Every unit of improvement in VO2max — achievable through consistent aerobic exercise, even at modest intensities — translates directly into reduced mortality risk. Not modestly reduced. Not marginally reduced. Reduced by 13 to 17% per additional MET of fitness capacity, in study after study, across millions of participants, over follow-up periods stretching to 46 years.
The Copenhagen Male Study, which tracked participants over 46 years using Danish national death registers, found that each unit increase in VO2max was associated with 45 additional days of life.
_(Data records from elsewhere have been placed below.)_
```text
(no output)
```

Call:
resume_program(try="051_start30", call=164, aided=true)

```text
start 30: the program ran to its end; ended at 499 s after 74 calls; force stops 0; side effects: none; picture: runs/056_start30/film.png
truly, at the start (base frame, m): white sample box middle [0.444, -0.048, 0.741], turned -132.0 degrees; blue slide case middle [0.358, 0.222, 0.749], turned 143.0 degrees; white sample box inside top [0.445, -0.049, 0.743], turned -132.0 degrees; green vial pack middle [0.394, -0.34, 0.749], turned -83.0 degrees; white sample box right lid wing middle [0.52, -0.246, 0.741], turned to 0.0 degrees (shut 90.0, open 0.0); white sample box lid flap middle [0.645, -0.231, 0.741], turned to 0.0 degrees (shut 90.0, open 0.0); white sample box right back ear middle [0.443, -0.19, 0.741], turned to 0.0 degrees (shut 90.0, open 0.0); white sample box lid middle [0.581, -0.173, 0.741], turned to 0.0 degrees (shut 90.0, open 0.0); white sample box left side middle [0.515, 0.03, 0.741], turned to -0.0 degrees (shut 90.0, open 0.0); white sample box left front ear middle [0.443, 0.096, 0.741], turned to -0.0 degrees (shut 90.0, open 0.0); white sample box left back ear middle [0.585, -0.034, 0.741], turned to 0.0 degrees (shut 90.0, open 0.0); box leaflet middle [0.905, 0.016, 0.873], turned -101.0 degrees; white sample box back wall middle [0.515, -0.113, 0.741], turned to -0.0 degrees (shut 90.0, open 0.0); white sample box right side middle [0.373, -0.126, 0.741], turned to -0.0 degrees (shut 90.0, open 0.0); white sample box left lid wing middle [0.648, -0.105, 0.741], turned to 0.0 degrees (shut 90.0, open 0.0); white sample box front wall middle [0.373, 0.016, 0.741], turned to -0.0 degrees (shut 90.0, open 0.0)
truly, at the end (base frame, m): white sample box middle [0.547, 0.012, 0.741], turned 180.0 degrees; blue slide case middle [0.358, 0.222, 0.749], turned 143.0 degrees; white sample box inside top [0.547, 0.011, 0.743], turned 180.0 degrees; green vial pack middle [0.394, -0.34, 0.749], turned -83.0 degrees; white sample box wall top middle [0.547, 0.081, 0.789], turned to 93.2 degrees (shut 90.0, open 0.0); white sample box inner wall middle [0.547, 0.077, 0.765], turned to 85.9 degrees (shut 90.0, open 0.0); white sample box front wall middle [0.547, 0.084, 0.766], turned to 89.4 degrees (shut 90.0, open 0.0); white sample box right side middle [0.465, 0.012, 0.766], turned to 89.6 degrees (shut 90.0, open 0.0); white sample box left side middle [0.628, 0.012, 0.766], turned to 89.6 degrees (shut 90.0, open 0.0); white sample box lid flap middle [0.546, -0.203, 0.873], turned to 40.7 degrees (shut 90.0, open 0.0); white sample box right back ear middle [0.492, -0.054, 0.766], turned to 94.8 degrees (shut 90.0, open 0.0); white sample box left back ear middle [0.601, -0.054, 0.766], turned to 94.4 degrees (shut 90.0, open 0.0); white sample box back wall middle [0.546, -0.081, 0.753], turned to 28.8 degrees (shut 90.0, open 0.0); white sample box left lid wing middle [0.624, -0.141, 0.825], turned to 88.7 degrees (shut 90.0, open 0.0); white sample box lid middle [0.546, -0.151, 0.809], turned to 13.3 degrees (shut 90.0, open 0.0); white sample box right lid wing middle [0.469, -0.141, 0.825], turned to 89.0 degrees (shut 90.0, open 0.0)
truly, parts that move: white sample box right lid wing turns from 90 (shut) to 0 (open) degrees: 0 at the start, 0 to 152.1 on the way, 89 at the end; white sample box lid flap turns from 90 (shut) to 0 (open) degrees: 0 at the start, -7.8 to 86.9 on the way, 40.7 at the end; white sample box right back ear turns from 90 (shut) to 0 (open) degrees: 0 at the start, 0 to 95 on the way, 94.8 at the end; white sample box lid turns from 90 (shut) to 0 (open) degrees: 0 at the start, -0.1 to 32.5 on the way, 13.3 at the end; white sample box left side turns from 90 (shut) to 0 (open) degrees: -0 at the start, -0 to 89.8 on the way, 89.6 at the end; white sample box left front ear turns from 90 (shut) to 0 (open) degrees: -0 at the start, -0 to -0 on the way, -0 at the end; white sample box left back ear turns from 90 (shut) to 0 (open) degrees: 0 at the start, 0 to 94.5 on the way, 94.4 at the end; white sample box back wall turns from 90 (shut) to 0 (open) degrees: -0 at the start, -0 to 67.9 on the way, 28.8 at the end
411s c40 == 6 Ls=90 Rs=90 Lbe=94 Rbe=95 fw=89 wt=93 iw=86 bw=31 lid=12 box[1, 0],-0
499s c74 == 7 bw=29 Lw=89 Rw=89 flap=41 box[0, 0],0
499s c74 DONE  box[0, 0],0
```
That is not a metaphor. It is a number derived from one of the longest and most carefully controlled fitness studies ever conducted.
For medicine, the implication is that a routine, affordable estimate of cardiorespiratory fitness belongs in clinical practice — not as an optional add-on, but as a standard part of the risk conversation that happens between doctor and patient. For the rest of us, the implication is simpler: the number on your wrist or in your lab results that most closely approximates your VO2max may well be the most important health metric you are currently ignoring.
Sources: Ross et al., American Heart Association / Circulation (2016 & 2024); Mandsager et al., JAMA Network Open (2018); Lang et al., British Journal of Sports Medicine (2024); Ryall & Denham, The Journals of Gerontology (2025); Loe et al., Journal of the American College of Cardiology (2018).